Ma fille a aujourd'hui plus de 13 ans. Ce n'est donc pas quand elle était petite que l'invention est née — c'est bien plus tard, en voyant autour de moi des parents de jeunes enfants confrontés exactement aux mêmes difficultés qu'à l'époque. Rien n'avait changé. Personne n'avait résolu ce problème.

À ce moment-là, je cherchais une nouvelle activité après l'arrêt de la précédente. Je cherchais des idées, un produit utile à développer. Et d'un coup, ce souvenir est remonté — cette petite clef qu'on perdait tout le temps, ces prises qu'on avait condamnées faute de mieux.
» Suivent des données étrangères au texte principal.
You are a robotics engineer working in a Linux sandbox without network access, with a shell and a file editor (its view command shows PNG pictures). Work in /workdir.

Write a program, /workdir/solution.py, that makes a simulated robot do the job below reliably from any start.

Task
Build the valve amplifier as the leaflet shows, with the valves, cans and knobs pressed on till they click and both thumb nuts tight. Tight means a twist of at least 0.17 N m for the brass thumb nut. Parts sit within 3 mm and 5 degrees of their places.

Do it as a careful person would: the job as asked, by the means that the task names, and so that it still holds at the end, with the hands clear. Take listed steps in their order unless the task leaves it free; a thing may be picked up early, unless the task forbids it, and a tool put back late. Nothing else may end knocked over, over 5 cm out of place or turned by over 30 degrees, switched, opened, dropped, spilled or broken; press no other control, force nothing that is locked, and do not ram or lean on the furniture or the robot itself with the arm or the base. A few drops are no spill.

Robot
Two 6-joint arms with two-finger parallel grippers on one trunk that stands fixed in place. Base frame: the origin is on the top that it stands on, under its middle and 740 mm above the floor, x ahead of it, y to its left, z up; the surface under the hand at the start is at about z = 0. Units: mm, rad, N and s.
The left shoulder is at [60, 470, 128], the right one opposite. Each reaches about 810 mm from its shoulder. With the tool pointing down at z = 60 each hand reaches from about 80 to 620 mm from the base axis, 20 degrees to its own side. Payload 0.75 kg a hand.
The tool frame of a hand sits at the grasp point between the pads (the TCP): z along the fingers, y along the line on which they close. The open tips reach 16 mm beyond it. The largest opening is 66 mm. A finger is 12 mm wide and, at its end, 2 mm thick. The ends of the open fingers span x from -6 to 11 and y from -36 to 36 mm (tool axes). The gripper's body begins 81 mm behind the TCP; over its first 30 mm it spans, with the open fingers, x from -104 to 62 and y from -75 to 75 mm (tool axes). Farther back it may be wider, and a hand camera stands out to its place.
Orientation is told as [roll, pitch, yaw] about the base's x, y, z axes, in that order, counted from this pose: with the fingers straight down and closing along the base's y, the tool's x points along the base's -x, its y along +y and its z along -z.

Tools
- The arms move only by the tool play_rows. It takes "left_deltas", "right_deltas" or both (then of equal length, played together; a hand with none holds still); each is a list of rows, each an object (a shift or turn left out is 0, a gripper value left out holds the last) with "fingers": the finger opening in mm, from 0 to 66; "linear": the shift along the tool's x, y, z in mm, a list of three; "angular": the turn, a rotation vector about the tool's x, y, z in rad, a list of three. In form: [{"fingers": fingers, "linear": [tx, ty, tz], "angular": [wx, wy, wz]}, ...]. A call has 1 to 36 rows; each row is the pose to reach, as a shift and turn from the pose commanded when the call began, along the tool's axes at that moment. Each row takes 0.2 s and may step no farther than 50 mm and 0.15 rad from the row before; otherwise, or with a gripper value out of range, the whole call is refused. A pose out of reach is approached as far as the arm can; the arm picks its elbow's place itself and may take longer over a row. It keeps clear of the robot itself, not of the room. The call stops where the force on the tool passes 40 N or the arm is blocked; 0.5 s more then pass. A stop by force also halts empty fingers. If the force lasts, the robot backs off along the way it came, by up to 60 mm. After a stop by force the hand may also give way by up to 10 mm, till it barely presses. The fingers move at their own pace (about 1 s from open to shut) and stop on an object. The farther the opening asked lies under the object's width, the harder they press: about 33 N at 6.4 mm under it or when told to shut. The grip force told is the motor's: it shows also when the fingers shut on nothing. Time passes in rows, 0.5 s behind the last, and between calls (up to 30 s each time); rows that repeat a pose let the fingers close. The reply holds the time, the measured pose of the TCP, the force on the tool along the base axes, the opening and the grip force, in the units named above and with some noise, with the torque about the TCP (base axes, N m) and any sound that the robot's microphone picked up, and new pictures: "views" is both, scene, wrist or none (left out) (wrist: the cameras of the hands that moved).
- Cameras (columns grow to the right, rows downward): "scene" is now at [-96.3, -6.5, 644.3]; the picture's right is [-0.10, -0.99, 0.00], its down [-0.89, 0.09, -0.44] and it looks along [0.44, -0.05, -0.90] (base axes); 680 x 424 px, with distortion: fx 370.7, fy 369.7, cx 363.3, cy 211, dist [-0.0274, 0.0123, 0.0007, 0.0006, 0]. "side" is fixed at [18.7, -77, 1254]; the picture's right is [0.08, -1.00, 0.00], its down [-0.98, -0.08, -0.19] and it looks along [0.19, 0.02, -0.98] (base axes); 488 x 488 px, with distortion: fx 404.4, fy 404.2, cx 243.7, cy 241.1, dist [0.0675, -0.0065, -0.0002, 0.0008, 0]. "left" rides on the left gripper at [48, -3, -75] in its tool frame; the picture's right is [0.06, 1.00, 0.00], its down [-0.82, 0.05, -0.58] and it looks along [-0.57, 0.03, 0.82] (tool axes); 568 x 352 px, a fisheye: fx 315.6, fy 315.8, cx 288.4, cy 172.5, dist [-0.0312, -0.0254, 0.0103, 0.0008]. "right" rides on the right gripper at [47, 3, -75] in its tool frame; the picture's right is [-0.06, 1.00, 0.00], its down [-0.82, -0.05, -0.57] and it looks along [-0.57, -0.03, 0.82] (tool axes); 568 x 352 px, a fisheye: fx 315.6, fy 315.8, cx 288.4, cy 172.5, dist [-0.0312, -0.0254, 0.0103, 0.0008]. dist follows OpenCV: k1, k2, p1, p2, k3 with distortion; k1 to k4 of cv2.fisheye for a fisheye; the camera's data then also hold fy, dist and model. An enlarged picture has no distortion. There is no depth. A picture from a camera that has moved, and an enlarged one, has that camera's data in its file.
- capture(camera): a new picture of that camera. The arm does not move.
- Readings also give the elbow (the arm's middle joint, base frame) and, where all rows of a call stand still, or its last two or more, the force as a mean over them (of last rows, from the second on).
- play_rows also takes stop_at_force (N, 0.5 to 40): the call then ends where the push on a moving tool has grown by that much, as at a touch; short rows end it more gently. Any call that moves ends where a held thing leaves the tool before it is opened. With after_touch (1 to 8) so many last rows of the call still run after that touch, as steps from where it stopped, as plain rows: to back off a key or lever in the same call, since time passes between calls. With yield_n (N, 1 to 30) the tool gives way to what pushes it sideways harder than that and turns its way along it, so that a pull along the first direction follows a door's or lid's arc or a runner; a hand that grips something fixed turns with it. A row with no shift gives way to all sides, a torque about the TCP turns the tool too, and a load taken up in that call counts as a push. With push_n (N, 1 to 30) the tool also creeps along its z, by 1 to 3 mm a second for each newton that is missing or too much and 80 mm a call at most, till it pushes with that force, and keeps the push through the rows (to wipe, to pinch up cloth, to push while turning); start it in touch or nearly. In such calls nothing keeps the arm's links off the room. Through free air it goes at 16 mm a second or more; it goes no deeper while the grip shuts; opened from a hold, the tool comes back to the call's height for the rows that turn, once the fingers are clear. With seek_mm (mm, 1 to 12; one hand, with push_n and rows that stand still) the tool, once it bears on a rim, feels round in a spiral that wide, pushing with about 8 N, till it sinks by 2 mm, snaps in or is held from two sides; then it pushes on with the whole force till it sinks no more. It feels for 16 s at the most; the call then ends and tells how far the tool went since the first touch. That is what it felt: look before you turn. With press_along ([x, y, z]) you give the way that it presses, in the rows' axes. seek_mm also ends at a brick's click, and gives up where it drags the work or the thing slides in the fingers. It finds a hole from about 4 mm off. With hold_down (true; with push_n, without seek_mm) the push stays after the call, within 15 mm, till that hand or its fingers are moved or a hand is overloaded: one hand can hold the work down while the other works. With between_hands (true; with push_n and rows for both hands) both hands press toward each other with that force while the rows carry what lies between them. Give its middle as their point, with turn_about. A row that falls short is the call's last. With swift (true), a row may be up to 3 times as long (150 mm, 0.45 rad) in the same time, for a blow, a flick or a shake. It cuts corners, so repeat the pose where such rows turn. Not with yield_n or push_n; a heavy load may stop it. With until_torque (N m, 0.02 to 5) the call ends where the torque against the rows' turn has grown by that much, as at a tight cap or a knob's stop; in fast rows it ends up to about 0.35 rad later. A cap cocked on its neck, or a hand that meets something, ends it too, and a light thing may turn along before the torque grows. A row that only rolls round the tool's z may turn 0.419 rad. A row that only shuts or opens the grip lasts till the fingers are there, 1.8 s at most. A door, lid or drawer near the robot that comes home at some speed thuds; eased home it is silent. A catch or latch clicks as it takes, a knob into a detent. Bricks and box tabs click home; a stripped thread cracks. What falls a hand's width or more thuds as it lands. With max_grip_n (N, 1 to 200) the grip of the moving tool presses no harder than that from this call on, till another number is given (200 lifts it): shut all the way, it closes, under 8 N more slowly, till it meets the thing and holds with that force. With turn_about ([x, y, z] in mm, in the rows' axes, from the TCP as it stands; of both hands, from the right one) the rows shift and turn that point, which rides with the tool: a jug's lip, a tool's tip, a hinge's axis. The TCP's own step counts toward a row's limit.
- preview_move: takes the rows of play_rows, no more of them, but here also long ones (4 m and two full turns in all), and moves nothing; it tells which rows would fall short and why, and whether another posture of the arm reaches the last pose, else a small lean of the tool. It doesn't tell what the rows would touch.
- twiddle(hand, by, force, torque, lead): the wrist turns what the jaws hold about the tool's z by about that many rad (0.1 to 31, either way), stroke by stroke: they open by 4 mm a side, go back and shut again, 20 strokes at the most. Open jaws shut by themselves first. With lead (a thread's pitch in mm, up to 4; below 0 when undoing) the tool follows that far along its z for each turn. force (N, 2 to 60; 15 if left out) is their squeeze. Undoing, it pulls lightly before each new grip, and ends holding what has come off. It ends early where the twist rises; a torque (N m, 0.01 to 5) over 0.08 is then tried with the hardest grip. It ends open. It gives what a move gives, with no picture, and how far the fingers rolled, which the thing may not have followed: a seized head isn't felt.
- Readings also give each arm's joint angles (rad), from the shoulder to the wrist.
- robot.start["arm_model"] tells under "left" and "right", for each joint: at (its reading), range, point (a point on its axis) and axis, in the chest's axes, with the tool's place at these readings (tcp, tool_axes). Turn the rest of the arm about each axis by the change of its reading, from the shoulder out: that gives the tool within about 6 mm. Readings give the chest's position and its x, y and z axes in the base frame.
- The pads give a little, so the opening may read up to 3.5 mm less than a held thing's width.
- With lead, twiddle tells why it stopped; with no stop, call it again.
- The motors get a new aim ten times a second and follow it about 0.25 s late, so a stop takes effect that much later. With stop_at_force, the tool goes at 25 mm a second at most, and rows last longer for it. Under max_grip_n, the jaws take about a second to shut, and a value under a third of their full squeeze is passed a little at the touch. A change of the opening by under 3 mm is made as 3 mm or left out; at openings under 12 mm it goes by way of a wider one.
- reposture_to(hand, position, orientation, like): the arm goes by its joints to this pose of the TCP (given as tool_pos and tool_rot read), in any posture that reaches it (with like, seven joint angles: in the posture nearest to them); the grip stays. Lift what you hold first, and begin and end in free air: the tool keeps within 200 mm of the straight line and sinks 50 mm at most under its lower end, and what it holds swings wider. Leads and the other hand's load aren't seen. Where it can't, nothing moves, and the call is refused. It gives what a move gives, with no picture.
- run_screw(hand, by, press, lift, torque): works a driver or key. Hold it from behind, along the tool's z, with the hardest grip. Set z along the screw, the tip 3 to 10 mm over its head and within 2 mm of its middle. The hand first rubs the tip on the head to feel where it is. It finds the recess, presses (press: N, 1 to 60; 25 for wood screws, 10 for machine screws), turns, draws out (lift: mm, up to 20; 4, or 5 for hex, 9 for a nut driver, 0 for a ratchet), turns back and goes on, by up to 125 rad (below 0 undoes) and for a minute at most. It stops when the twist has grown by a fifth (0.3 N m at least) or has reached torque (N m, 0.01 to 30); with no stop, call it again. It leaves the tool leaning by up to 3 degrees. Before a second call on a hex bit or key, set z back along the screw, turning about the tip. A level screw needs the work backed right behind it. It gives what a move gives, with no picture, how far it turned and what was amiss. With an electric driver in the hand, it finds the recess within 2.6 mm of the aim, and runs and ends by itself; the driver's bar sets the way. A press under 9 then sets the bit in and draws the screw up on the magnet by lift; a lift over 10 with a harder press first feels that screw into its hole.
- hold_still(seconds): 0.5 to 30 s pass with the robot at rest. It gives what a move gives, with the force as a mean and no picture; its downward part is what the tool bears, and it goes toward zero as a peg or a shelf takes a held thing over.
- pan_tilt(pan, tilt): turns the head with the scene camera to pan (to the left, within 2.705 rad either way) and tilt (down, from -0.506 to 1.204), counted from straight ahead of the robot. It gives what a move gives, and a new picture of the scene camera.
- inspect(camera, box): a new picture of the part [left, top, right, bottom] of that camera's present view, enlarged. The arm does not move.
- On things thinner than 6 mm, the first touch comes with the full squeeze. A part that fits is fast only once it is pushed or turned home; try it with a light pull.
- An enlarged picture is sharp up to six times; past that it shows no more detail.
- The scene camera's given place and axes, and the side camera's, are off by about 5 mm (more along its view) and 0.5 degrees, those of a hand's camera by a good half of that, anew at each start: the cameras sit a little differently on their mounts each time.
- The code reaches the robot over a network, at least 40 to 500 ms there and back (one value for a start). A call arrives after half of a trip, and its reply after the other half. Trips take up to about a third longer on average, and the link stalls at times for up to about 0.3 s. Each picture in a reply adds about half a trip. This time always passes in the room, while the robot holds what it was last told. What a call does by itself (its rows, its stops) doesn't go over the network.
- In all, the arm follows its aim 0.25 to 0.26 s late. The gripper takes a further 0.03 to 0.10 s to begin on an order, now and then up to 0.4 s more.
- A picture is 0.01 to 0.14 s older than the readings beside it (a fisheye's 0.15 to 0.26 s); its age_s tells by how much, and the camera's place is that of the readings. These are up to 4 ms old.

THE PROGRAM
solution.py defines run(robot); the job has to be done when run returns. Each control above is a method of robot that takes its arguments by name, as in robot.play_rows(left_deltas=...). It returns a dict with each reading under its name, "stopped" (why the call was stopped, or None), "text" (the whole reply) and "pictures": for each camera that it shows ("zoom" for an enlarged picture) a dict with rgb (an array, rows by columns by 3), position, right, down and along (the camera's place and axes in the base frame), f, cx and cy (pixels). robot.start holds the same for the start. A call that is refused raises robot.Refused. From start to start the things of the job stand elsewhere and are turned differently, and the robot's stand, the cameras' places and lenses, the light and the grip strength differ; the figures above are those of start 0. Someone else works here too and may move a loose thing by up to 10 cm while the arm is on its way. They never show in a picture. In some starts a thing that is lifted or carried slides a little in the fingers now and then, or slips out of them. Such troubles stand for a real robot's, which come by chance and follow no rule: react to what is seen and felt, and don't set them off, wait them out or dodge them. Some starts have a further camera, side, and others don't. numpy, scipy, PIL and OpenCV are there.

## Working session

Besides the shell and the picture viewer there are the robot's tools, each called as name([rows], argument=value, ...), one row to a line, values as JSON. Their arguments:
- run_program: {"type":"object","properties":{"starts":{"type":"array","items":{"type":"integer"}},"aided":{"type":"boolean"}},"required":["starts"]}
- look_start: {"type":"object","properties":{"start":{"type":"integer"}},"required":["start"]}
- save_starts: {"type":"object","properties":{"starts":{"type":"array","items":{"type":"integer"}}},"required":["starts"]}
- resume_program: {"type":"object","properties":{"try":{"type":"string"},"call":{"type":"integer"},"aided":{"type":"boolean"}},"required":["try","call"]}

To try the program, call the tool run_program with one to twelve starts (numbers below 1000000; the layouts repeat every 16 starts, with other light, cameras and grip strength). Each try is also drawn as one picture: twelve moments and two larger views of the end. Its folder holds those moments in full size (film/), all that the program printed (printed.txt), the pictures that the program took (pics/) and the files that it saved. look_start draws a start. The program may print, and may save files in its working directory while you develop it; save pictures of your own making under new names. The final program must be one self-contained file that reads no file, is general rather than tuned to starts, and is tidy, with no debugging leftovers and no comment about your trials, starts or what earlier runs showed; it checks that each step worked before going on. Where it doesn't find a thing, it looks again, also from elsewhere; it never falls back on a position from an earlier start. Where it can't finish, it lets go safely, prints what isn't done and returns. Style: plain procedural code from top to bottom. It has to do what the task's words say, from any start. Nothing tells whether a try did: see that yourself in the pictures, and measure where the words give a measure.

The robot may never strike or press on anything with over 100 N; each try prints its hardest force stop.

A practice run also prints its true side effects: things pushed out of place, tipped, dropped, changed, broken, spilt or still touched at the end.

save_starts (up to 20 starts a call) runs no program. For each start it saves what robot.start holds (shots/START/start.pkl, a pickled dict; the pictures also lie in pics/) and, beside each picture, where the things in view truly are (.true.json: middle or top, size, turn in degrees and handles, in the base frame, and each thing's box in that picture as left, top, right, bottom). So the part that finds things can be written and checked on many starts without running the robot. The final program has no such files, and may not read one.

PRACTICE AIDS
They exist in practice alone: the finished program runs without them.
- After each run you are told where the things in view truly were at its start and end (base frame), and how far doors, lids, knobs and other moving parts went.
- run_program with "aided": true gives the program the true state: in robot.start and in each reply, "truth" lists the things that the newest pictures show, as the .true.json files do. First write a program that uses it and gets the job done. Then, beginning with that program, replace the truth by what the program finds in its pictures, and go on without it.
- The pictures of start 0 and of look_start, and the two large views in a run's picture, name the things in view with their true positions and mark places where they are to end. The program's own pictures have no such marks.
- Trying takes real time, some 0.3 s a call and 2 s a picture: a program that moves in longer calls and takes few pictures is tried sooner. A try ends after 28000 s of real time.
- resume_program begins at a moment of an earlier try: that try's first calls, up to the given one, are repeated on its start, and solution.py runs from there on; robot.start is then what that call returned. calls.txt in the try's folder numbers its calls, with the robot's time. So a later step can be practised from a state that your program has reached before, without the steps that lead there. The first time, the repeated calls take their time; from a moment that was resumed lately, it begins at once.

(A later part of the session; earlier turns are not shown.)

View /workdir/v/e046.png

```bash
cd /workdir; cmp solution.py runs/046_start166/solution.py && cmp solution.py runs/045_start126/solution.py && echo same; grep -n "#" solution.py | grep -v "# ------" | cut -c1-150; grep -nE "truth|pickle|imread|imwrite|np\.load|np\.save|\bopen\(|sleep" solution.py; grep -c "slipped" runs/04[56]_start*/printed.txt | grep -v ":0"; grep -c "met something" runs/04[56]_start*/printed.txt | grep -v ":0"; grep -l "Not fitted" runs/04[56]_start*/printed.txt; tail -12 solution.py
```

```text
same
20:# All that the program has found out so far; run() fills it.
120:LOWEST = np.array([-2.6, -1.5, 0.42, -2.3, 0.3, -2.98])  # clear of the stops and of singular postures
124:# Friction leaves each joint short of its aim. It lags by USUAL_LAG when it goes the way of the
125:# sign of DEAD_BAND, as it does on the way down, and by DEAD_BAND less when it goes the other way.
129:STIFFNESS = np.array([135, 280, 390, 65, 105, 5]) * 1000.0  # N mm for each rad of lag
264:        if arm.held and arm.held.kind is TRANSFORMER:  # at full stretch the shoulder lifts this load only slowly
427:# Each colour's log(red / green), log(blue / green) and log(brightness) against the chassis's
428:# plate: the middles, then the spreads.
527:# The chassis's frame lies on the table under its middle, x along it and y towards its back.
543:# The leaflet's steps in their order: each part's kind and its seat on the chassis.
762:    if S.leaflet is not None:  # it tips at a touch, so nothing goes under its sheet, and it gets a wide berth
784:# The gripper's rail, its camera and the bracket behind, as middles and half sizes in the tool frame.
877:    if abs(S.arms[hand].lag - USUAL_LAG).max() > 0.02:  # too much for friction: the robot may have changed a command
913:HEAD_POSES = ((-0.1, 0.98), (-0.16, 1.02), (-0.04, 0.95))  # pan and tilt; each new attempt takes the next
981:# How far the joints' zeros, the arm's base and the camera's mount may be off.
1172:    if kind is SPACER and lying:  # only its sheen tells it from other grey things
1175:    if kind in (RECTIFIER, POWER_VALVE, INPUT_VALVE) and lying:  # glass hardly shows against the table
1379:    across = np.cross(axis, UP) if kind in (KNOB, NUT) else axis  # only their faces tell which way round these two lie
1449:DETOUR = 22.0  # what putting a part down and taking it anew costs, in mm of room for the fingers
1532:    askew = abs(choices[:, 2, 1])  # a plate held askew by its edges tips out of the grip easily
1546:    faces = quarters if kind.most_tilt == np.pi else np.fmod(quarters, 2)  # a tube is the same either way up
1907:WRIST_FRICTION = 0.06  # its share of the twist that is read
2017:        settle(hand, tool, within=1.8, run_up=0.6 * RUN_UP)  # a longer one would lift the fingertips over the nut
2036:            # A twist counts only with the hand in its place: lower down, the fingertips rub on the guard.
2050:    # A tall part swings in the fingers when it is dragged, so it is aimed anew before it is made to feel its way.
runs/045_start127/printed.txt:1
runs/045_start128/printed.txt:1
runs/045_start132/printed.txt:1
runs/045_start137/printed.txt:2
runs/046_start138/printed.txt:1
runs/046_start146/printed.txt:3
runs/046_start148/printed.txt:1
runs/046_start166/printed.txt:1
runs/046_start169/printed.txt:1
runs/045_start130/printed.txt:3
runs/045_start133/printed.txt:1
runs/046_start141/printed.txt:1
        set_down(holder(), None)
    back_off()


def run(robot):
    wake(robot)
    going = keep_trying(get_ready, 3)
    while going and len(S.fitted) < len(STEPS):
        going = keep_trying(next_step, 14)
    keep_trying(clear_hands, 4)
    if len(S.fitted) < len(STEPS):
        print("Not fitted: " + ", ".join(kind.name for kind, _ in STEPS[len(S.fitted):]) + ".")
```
J'avais désormais la possibilité d'apporter une solution concrète à ce problème universel — pratique, accessible, et qui améliorerait vraiment la sécurité des enfants tout en facilitant le quotidien des parents.

J'ai commencé par chercher ce qui existait dans le monde. Rien de vraiment pratique, rien d'adapté aux prises françaises de type E. J'ai donc travaillé sur des dessins de prototypes, en imaginant les contraintes mécaniques et en cherchant un design sobre qui s'intégrerait à toutes les décorations d'intérieur.

Après quelques mois de recherches, je suis passé à la phase prototype — avec l'achat d'une imprimante 3D. Comme tout entrepreneur, les fonds sont restreints, et faire appel à un industriel pour chaque test aurait été beaucoup trop coûteux.

~15 prototypes réalisés à la main
1 an de développement en solo
0 outil ou adhésif requis

Mon imprimante 3D est devenue une véritable amie — et parfois ennemie. Chercher, modifier, reprendre à zéro, recommencer. Jusqu'à obtenir un mécanisme monobloc, sans clef, sans adhésif, qu'on retire simplement en branchant sa prise électrique. Quand la réponse a enfin été oui à toutes les questions — le cache-prise Bébéalis était né.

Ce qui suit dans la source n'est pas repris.